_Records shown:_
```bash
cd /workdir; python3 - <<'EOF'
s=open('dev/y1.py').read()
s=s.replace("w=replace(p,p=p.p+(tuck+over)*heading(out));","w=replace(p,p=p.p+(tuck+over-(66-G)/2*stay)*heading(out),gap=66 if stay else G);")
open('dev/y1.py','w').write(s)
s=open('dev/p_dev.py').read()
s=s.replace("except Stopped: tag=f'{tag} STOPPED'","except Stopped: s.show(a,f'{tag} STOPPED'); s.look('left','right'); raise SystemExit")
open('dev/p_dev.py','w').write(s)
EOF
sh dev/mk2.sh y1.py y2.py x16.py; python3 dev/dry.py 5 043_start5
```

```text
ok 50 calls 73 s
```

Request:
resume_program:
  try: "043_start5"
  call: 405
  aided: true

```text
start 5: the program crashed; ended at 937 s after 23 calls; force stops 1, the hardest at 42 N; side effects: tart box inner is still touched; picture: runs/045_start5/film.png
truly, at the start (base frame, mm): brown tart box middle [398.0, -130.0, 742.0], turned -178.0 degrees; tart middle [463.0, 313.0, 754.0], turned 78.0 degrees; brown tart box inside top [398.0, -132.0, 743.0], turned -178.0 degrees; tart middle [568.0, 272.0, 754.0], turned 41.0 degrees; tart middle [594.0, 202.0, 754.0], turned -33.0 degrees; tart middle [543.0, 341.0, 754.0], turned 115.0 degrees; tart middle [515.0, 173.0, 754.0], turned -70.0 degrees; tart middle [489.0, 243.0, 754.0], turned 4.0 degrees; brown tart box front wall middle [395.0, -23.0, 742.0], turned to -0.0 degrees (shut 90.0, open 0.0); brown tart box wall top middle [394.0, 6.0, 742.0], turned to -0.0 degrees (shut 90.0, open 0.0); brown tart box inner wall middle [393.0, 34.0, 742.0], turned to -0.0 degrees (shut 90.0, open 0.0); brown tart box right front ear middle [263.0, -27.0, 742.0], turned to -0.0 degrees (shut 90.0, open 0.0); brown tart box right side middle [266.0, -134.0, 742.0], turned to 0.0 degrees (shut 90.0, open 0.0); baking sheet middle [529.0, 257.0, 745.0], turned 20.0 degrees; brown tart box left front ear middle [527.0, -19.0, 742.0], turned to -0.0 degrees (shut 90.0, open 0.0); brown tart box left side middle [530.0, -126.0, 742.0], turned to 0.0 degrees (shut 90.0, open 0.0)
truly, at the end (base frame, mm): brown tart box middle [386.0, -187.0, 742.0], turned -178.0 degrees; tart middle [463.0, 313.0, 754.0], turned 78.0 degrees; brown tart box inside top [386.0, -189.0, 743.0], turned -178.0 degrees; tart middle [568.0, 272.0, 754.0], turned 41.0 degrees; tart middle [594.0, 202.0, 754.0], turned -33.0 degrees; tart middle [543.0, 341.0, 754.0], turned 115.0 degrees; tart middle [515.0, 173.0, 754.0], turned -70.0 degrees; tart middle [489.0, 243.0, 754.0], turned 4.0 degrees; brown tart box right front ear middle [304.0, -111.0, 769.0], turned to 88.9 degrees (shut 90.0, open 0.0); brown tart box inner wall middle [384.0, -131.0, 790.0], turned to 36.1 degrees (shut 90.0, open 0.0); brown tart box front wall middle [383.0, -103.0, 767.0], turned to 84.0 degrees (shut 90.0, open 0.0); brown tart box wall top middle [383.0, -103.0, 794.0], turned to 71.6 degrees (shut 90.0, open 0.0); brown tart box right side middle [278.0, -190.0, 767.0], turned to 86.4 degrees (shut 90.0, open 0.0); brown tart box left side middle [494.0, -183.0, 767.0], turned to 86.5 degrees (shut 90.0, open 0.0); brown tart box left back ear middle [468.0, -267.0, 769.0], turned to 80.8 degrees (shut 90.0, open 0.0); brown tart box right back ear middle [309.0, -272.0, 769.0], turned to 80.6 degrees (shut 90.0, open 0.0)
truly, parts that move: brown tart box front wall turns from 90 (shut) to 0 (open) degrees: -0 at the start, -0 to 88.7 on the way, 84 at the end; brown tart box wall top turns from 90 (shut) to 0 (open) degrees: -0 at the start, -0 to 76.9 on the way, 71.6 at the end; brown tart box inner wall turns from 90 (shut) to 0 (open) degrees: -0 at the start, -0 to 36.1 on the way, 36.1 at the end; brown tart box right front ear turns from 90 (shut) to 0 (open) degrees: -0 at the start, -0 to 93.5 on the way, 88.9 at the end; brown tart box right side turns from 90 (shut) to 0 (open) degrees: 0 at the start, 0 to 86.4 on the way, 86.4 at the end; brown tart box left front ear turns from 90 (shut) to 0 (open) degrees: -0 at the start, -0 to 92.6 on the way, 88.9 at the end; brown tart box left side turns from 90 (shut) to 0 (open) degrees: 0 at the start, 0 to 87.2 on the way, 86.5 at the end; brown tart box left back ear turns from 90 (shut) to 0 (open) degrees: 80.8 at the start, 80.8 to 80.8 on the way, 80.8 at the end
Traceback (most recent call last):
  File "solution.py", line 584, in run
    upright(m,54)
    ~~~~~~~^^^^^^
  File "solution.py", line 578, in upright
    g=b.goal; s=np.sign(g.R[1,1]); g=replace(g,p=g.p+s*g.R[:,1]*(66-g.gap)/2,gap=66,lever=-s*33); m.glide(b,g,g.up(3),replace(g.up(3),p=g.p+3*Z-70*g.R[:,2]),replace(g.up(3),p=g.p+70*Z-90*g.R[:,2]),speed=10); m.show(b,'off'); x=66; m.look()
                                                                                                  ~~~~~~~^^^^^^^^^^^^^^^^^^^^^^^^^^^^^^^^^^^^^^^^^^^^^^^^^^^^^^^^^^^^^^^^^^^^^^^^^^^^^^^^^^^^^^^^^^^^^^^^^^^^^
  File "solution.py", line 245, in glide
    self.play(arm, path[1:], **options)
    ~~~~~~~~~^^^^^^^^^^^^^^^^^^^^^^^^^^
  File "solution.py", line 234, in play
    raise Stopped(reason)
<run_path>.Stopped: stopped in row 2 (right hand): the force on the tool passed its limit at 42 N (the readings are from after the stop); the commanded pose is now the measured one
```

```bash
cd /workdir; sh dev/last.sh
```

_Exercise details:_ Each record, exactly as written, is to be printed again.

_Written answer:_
```bash
cd /workdir; python3 - <<'EOF'
s=open('dev/y1.py').read()
s=s.replace("w=replace(p,p=p.p+(tuck+over)*heading(out));","w=replace(p,p=p.p+(tuck+over-(66-G)/2*stay)*heading(out),gap=66 if stay else G);")
open('dev/y1.py','w').write(s)
s=open('dev/p_dev.py').read()
s=s.replace("except Stopped: tag=f'{tag} STOPPED'","except Stopped: s.show(a,f'{tag} STOPPED'); s.look('left','right'); raise SystemExit")
open('dev/p_dev.py','w').write(s)
EOF
sh dev/mk2.sh y1.py y2.py x16.py; python3 dev/dry.py 5 043_start5
```

```text
ok 50 calls 73 s
```

Request:
resume_program:
  try: "043_start5"
  call: 405
  aided: true

```text
start 5: the program crashed; ended at 937 s after 23 calls; force stops 1, the hardest at 42 N; side effects: tart box inner is still touched; picture: runs/045_start5/film.png
truly, at the start (base frame, mm): brown tart box middle [398.0, -130.0, 742.0], turned -178.0 degrees; tart middle [463.0, 313.0, 754.0], turned 78.0 degrees; brown tart box inside top [398.0, -132.0, 743.0], turned -178.0 degrees; tart middle [568.0, 272.0, 754.0], turned 41.0 degrees; tart middle [594.0, 202.0, 754.0], turned -33.0 degrees; tart middle [543.0, 341.0, 754.0], turned 115.0 degrees; tart middle [515.0, 173.0, 754.0], turned -70.0 degrees; tart middle [489.0, 243.0, 754.0], turned 4.0 degrees; brown tart box front wall middle [395.0, -23.0, 742.0], turned to -0.0 degrees (shut 90.0, open 0.0); brown tart box wall top middle [394.0, 6.0, 742.0], turned to -0.0 degrees (shut 90.0, open 0.0); brown tart box inner wall middle [393.0, 34.0, 742.0], turned to -0.0 degrees (shut 90.0, open 0.0); brown tart box right front ear middle [263.0, -27.0, 742.0], turned to -0.0 degrees (shut 90.0, open 0.0); brown tart box right side middle [266.0, -134.0, 742.0], turned to 0.0 degrees (shut 90.0, open 0.0); baking sheet middle [529.0, 257.0, 745.0], turned 20.0 degrees; brown tart box left front ear middle [527.0, -19.0, 742.0], turned to -0.0 degrees (shut 90.0, open 0.0); brown tart box left side middle [530.0, -126.0, 742.0], turned to 0.0 degrees (shut 90.0, open 0.0)
truly, at the end (base frame, mm): brown tart box middle [386.0, -187.0, 742.0], turned -178.0 degrees; tart middle [463.0, 313.0, 754.0], turned 78.0 degrees; brown tart box inside top [386.0, -189.0, 743.0], turned -178.0 degrees; tart middle [568.0, 272.0, 754.0], turned 41.0 degrees; tart middle [594.0, 202.0, 754.0], turned -33.0 degrees; tart middle [543.0, 341.0, 754.0], turned 115.0 degrees; tart middle [515.0, 173.0, 754.0], turned -70.0 degrees; tart middle [489.0, 243.0, 754.0], turned 4.0 degrees; brown tart box right front ear middle [304.0, -111.0, 769.0], turned to 88.9 degrees (shut 90.0, open 0.0); brown tart box inner wall middle [384.0, -131.0, 790.0], turned to 36.1 degrees (shut 90.0, open 0.0); brown tart box front wall middle [383.0, -103.0, 767.0], turned to 84.0 degrees (shut 90.0, open 0.0); brown tart box wall top middle [383.0, -103.0, 794.0], turned to 71.6 degrees (shut 90.0, open 0.0); brown tart box right side middle [278.0, -190.0, 767.0], turned to 86.4 degrees (shut 90.0, open 0.0); brown tart box left side middle [494.0, -183.0, 767.0], turned to 86.5 degrees (shut 90.0, open 0.0); brown tart box left back ear middle [468.0, -267.0, 769.0], turned to 80.8 degrees (shut 90.0, open 0.0); brown tart box right back ear middle [309.0, -272.0, 769.0], turned to 80.6 degrees (shut 90.0, open 0.0)
truly, parts that move: brown tart box front wall turns from 90 (shut) to 0 (open) degrees: -0 at the start, -0 to 88.7 on the way, 84 at the end; brown tart box wall top turns from 90 (shut) to 0 (open) degrees: -0 at the start, -0 to 76.9 on the way, 71.6 at the end; brown tart box inner wall turns from 90 (shut) to 0 (open) degrees: -0 at the start, -0 to 36.1 on the way, 36.1 at the end; brown tart box right front ear turns from 90 (shut) to 0 (open) degrees: -0 at the start, -0 to 93.5 on the way, 88.9 at the end; brown tart box right side turns from 90 (shut) to 0 (open) degrees: 0 at the start, 0 to 86.4 on the way, 86.4 at the end; brown tart box left front ear turns from 90 (shut) to 0 (open) degrees: -0 at the start, -0 to 92.6 on the way, 88.9 at the end; brown tart box left side turns from 90 (shut) to 0 (open) degrees: 0 at the start, 0 to 87.2 on the way, 86.5 at the end; brown tart box left back ear turns from 90 (shut) to 0 (open) degrees: 80.8 at the start, 80.8 to 80.8 on the way, 80.8 at the end
Traceback (most recent call last):
  File "solution.py", line 584, in run
    upright(m,54)
    ~~~~~~~^^^^^^
  File "solution.py", line 578, in upright
    g=b.goal; s=np.sign(g.R[1,1]); g=replace(g,p=g.p+s*g.R[:,1]*(66-g.gap)/2,gap=66,lever=-s*33); m.glide(b,g,g.up(3),replace(g.up(3),p=g.p+3*Z-70*g.R[:,2]),replace(g.up(3),p=g.p+70*Z-90*g.R[:,2]),speed=10); m.show(b,'off'); x=66; m.look()
                                                                                                  ~~~~~~~^^^^^^^^^^^^^^^^^^^^^^^^^^^^^^^^^^^^^^^^^^^^^^^^^^^^^^^^^^^^^^^^^^^^^^^^^^^^^^^^^^^^^^^^^^^^^^^^^^^^^
  File "solution.py", line 245, in glide
    self.play(arm, path[1:], **options)
    ~~~~~~~~~^^^^^^^^^^^^^^^^^^^^^^^^^^
  File "solution.py", line 234, in play
    raise Stopped(reason)
<run_path>.Stopped: stopped in row 2 (right hand): the force on the tool passed its limit at 42 N (the readings are from after the stop); the commanded pose is now the measured one
```

```bash
cd /workdir; sh dev/last.sh
```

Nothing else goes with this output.